6-4. IR functions themselves - what Japan's primary data shows
The key data on IR functions in Japan was published in May 2026: the 33rd Survey on IR Activities by the Japan Investor Relations Association, a non-profit body that promotes IR. It covered all 4,088 listed companies as of January 2026, ran from 9 February to 25 March 2026, and drew 948 responses (a 23.2% response rate).
The results are unambiguous. 80.3% said their use of generative AI in IR activity had increased in frequency over the past year. For usage in IR-related work (the sum of "in use" and "trialling", n=780), summarising and organising materials stood at 80.5% (13.8% in the 2024 survey), minute-taking at 65.8%, preparing English-language disclosure materials at 63.7% (16.0% previously) and preparing briefing and press documents at 51.3%. Establishing guidelines has also advanced, to 55.2% (from 32.1%).
And the top issue in adoption (n=917) is decisive. Lack of accuracy in information, that is, hallucination, at 77.2%. It is followed by security concerns at 60.1%, copyright and ethical risk at 45.0%, insufficient employee skills at 34.8% and no support for internal terminology at 34.1%.
Close to 80% of responding companies cite generative AI hallucination as their largest issue. The population needs to be discounted for: 948 responses from 4,088 companies contacted, a 23.2% response rate. Even so, it is readable that AI inaccuracy is becoming a shared practical concern in IR.
Yet the indicators used to measure effectiveness in the same survey do not line up with that.

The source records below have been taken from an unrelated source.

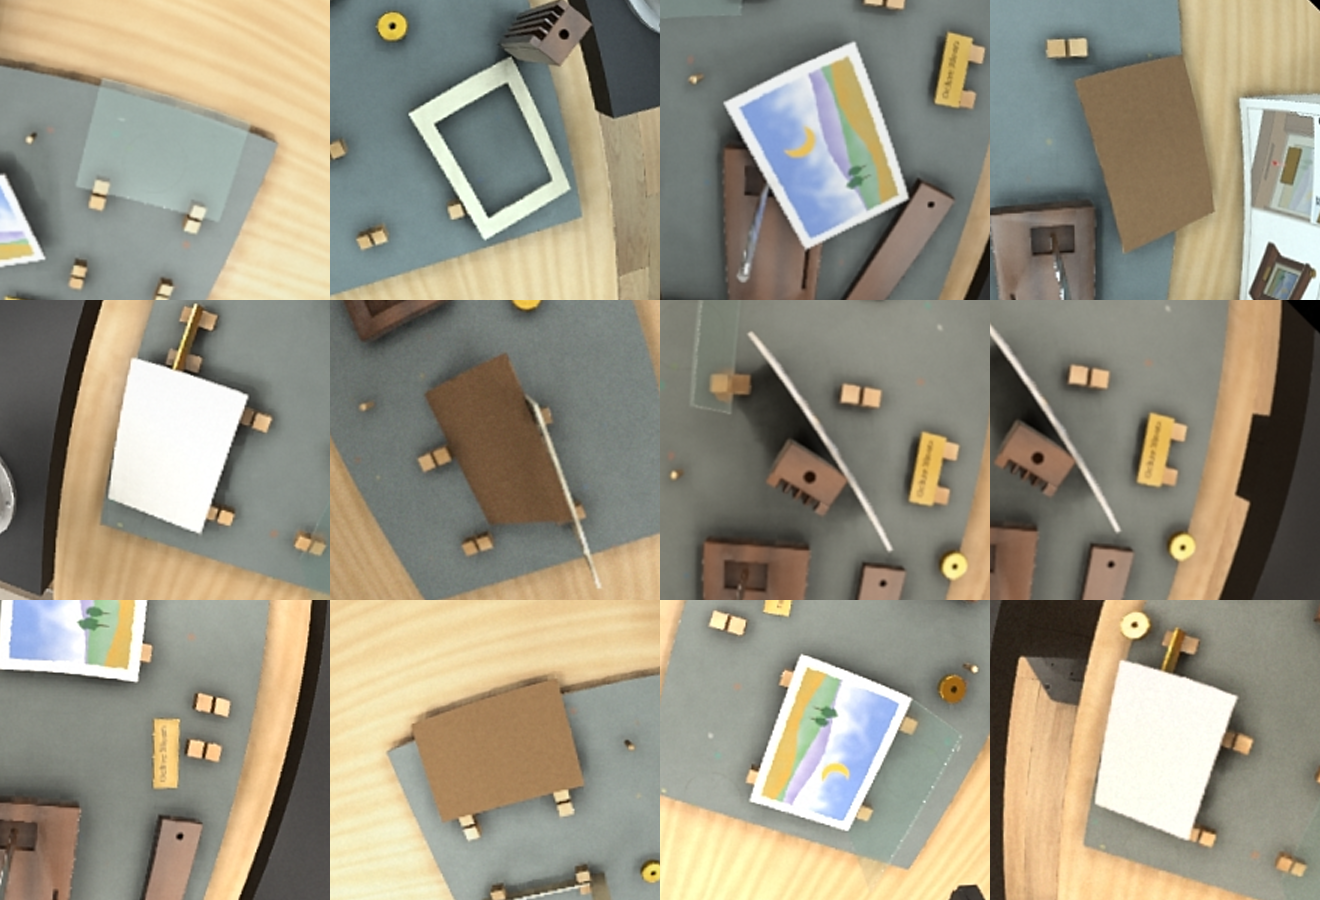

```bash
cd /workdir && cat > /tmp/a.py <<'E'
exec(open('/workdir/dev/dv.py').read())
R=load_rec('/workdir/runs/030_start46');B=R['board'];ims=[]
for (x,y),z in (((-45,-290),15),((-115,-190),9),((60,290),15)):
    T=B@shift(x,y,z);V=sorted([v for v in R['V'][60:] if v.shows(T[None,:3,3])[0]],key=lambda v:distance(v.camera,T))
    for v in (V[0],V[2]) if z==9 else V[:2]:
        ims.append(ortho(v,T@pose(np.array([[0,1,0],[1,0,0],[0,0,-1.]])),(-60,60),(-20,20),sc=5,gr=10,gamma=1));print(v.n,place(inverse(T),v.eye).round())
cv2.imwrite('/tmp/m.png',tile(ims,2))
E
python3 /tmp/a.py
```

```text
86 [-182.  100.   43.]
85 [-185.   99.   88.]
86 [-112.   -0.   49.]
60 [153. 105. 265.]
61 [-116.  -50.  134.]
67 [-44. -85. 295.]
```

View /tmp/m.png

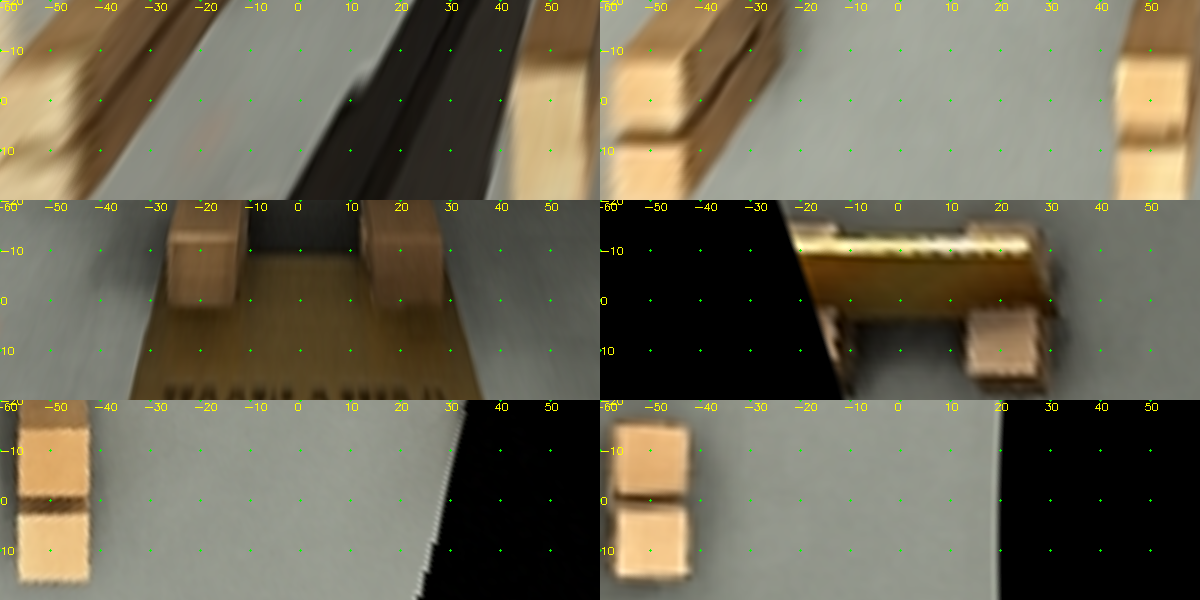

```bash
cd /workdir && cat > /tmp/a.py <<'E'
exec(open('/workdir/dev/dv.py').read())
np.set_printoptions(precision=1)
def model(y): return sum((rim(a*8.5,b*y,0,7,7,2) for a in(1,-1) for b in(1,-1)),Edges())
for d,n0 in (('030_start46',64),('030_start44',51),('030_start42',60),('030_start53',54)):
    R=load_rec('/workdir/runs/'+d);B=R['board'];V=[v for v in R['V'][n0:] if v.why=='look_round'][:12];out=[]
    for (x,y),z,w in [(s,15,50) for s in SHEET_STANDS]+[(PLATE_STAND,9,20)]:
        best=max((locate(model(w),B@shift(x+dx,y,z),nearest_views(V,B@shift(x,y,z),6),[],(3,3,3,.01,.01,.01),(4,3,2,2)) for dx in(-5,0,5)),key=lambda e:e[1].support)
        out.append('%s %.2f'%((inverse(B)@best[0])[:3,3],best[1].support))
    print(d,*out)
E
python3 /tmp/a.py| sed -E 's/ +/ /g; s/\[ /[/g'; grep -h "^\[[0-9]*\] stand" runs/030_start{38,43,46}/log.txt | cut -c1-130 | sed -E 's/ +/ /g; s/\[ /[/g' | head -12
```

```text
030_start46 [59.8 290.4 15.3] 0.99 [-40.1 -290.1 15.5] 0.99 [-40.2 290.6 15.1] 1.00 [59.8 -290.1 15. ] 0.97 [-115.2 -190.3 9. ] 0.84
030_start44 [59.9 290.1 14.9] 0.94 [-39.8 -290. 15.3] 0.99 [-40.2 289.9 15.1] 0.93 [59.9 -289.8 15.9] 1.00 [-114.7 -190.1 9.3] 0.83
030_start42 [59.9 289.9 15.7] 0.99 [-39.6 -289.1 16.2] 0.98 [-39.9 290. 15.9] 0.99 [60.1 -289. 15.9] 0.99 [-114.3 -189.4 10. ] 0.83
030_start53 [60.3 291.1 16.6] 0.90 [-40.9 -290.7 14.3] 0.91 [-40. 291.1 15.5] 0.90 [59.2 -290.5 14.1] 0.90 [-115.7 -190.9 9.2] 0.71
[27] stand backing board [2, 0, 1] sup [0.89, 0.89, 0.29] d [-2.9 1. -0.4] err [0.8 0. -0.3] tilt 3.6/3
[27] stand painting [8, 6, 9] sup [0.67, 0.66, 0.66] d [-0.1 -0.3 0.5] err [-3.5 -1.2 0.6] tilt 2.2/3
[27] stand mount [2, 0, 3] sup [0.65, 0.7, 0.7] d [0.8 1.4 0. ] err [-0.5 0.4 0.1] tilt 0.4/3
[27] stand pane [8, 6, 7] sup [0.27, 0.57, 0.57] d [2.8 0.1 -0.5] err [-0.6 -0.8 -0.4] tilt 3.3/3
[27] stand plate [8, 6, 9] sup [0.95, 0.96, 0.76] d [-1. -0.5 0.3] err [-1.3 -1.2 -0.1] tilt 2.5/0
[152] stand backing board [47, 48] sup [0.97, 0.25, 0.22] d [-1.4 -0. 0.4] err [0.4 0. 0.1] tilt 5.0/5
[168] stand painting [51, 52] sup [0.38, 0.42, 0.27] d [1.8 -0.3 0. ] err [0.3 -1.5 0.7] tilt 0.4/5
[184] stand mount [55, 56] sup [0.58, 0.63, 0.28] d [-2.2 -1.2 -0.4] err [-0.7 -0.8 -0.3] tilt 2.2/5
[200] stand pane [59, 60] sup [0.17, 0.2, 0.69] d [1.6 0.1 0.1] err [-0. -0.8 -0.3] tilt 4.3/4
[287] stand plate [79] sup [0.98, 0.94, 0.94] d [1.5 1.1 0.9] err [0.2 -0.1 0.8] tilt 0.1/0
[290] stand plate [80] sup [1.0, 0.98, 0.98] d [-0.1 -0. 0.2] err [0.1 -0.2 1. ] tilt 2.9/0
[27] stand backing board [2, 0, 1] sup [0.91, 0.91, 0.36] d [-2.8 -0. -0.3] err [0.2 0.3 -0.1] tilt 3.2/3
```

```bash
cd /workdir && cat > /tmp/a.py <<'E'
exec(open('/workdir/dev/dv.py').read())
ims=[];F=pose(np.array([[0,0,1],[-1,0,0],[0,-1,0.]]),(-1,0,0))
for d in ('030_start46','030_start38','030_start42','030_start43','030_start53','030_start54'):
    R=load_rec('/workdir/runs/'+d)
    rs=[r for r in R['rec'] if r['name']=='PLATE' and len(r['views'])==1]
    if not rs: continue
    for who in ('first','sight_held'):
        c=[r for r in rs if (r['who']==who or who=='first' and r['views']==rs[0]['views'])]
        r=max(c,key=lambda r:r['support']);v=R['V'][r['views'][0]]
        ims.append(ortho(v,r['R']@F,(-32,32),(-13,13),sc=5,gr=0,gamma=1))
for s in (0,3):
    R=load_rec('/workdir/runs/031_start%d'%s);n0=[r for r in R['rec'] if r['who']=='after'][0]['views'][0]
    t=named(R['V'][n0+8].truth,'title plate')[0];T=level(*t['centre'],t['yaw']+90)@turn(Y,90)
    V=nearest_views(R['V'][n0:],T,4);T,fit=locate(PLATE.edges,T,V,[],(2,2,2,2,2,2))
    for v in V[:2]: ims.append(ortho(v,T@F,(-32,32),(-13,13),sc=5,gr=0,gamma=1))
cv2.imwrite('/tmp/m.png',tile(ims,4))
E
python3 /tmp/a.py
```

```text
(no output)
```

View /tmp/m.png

| Effectiveness indicator | 2026 | Previous |
| Shareholder composition | 86.8% | 84.8% |
| Change in the number of meetings with analysts and investors | 69.0% | 65.1% |
| Attendance of analysts and investors at briefings | 51.1% | 47.3% |
| Market capitalisation | 47.0% | 39.0% |
| Trading volume / PBR and similar | 37.1% / 36.9% | 31.6% / 28.1% |
At least in the effectiveness-measurement question of that survey, AI perception is not identifiable as a measurement item. Whether each company measures it separately cannot be determined from this survey.
Here is the asymmetry this article wants to point out. IR functions cite hallucination as the largest issue with the AI they use themselves. But how the AI that investors use describes their company is not, at least, inside the framework of IR effectiveness measurement. This is so even though the same models can generate the same inaccuracy about their own earnings.
The picture abroad is similar. In a survey of roughly 700 IR practitioners conducted in the fourth quarter of 2025 by an exchange-affiliated IR solutions vendor, 51% said they had already built AI into their work, against 30% in 2024 (an interested-party survey). Both are data on IR functions using AI, not data on measuring corporate perception in AI answers.
6-5. The measurement gap in Japan
The Japan Securities Dealers Association's Survey on Individual Investors' Attitudes Toward Securities Investment 2026 is a large study with 5,000 valid responses, showing websites at 52.9% as an information source among securities holders, and Instagram, YouTube, TikTok and similar at 43.4% among those in their thirties and below.
That survey, however, contains no question asking directly about AI or ChatGPT. This does not mean that Japanese individual investors are not using AI; it means it has not been measured. No public statistic showing how far Japanese individual investors use generative AI for stock research could be confirmed as of August 2026.